25 maggio 2022
Aggiornato 03:00
Massimo storico per il gas

Prezzi alle stelle di petrolio e gas sull'ipotesi di stop all'import di greggio russo

Il contratto future sul Brent ha superato i 139 dollari al barile, mentre il contratto del petrolio americano Wti ha superato i 130 dollari al barile. Si tratta dell'aumento massimo dal luglio 2008.

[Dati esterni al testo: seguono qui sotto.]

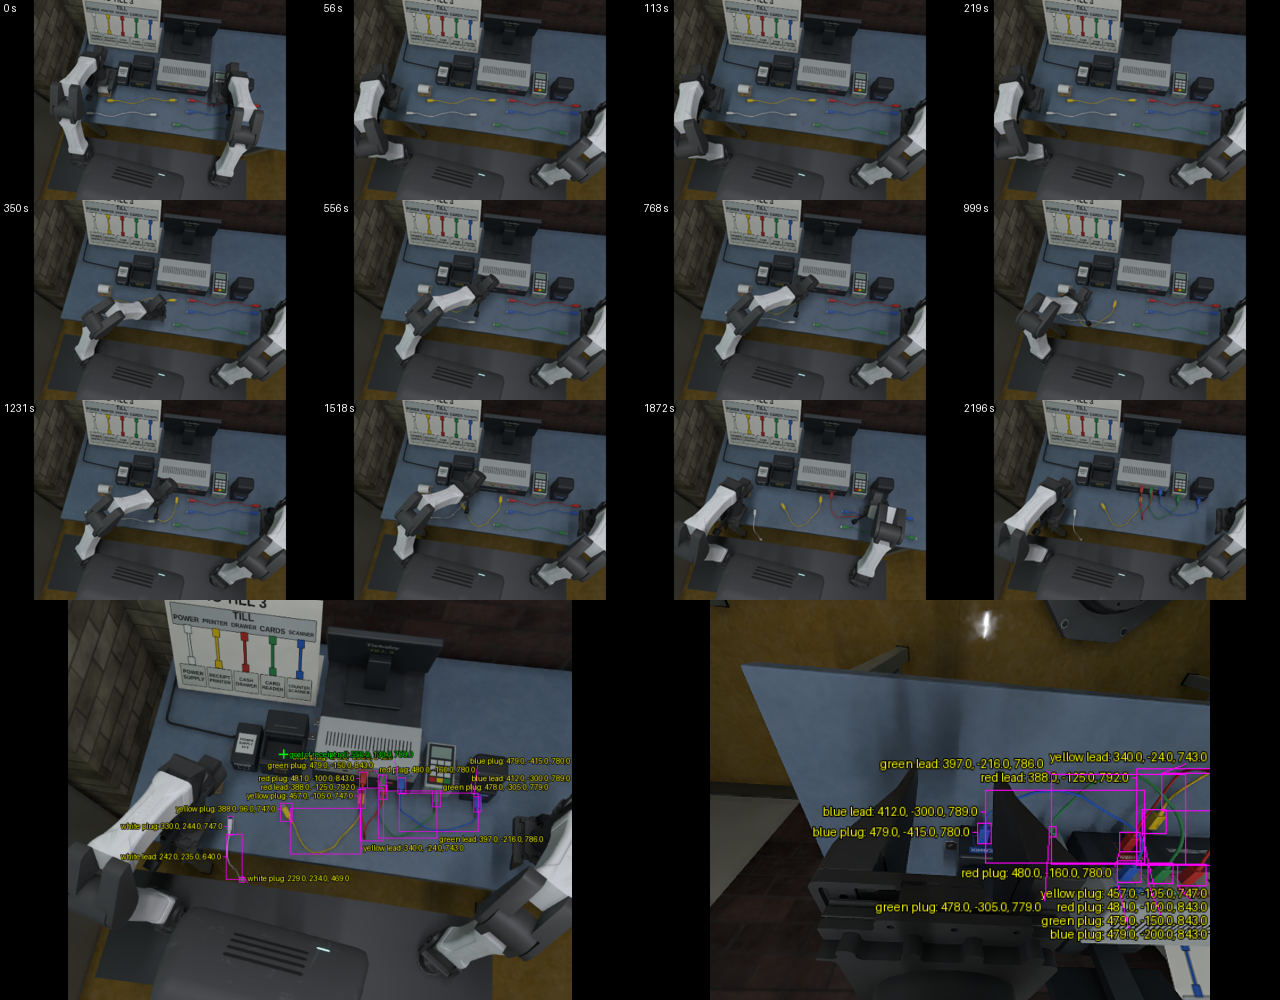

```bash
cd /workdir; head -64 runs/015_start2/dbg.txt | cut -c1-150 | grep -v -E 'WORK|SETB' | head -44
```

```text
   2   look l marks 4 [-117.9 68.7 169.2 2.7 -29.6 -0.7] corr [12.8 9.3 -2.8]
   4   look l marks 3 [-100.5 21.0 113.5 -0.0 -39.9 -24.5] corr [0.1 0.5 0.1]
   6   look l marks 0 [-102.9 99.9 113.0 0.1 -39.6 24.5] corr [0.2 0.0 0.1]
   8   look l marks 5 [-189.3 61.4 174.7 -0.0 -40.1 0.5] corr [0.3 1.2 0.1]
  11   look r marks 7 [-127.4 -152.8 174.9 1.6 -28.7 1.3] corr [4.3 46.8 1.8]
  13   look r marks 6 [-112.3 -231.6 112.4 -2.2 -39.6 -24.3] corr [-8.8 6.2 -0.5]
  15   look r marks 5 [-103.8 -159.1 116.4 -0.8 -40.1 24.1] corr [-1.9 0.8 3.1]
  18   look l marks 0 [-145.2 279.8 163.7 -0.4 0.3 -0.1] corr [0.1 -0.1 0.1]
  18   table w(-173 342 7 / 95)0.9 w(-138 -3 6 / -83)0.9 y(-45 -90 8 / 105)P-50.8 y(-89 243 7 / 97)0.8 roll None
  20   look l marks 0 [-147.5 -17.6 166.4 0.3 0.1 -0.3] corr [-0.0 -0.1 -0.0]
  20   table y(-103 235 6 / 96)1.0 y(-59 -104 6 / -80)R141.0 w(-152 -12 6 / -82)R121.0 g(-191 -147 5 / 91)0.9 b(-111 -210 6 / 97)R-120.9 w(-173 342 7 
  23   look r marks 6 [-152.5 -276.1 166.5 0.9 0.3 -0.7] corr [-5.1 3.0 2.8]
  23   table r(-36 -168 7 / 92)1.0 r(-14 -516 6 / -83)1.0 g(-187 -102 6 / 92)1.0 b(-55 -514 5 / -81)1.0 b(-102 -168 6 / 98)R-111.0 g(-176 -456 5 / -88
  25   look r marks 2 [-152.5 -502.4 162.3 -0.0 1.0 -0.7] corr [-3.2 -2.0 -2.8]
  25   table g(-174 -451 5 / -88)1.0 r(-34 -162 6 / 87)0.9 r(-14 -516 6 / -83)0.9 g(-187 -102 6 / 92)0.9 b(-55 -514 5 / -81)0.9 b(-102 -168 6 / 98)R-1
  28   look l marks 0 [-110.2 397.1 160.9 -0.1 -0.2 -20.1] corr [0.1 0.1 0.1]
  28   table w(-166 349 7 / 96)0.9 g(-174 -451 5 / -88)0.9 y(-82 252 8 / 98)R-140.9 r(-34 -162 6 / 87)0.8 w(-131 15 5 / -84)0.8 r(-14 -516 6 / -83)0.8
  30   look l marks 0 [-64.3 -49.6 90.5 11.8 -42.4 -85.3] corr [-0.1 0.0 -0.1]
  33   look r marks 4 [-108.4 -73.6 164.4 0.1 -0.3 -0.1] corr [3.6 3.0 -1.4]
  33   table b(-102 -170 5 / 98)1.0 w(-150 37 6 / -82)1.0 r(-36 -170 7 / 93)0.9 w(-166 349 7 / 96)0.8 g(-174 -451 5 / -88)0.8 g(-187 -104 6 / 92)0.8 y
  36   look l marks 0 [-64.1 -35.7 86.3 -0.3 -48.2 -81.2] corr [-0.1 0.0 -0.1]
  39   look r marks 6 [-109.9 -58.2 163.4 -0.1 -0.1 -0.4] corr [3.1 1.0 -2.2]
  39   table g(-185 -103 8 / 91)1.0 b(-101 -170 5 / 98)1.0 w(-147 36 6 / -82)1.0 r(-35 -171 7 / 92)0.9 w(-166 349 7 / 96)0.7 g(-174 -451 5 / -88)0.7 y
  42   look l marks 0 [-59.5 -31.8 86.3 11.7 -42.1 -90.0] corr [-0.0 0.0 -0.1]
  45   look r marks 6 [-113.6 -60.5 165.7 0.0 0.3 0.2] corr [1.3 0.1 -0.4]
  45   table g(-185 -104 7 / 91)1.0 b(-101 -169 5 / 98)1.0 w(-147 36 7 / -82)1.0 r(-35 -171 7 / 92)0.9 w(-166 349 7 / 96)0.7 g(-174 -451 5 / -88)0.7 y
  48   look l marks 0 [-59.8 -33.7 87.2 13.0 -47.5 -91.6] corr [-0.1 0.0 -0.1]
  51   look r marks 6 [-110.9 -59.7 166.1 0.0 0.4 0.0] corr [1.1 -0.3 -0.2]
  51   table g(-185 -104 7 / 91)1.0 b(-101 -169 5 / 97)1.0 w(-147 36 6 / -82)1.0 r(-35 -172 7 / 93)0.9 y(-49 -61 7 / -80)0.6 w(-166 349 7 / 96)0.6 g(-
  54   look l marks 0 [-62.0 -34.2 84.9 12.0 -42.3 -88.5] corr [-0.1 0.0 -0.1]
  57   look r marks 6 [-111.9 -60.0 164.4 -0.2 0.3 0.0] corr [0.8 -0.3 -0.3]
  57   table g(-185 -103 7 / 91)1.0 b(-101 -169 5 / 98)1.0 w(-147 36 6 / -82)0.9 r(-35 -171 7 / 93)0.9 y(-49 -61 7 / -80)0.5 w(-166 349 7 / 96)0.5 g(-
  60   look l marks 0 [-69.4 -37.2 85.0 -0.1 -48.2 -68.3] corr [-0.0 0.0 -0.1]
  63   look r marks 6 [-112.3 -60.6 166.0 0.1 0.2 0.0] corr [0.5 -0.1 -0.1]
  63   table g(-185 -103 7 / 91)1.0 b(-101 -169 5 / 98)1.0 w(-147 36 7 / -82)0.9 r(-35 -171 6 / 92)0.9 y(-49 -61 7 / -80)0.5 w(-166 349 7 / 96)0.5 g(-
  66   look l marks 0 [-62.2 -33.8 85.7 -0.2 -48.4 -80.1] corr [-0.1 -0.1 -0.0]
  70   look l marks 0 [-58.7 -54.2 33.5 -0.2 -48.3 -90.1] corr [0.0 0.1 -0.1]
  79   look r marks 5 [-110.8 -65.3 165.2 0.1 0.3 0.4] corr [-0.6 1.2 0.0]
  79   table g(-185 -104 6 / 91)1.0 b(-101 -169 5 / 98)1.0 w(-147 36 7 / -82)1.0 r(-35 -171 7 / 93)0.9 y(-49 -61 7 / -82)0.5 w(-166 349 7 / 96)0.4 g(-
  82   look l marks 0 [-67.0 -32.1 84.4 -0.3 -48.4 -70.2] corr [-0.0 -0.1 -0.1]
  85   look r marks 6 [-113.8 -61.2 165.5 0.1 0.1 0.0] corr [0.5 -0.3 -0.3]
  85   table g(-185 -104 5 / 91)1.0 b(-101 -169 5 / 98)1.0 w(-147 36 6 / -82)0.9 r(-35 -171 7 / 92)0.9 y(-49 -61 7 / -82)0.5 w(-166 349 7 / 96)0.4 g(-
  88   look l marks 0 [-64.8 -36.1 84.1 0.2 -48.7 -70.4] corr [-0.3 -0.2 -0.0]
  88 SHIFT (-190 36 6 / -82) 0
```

Un impianto di lavorazione del gas naturale in russia
Un impianto di lavorazione del gas naturale in russia Foto: Sputnik

Ha avuto l'effetto di una frustata su un cavallo già imbizzarrito, l'annuncio del segretario di Stato Usa, Antony Blinken, di discussioni su una completa messa al bando sul petrolio prodotto dalla Russia. Ha sganciato la «bomba» domenica, a mercati chiusi, e in avvio di settimana le contrattazioni si sono aperte con una nuova fiammata dei prezzi, con il barile di Brent schizzato fino a 139,13 dollari, sui massimi dalla crisi finanziaria del 2008 e non lontano dal picco storico, che venne toccato proprio all'inizio di quell'anno (salvo poi subire, allora, un brutale cambio di rotta con un crollo delle quotazioni, seguito poi dalla recessione globale del 2009).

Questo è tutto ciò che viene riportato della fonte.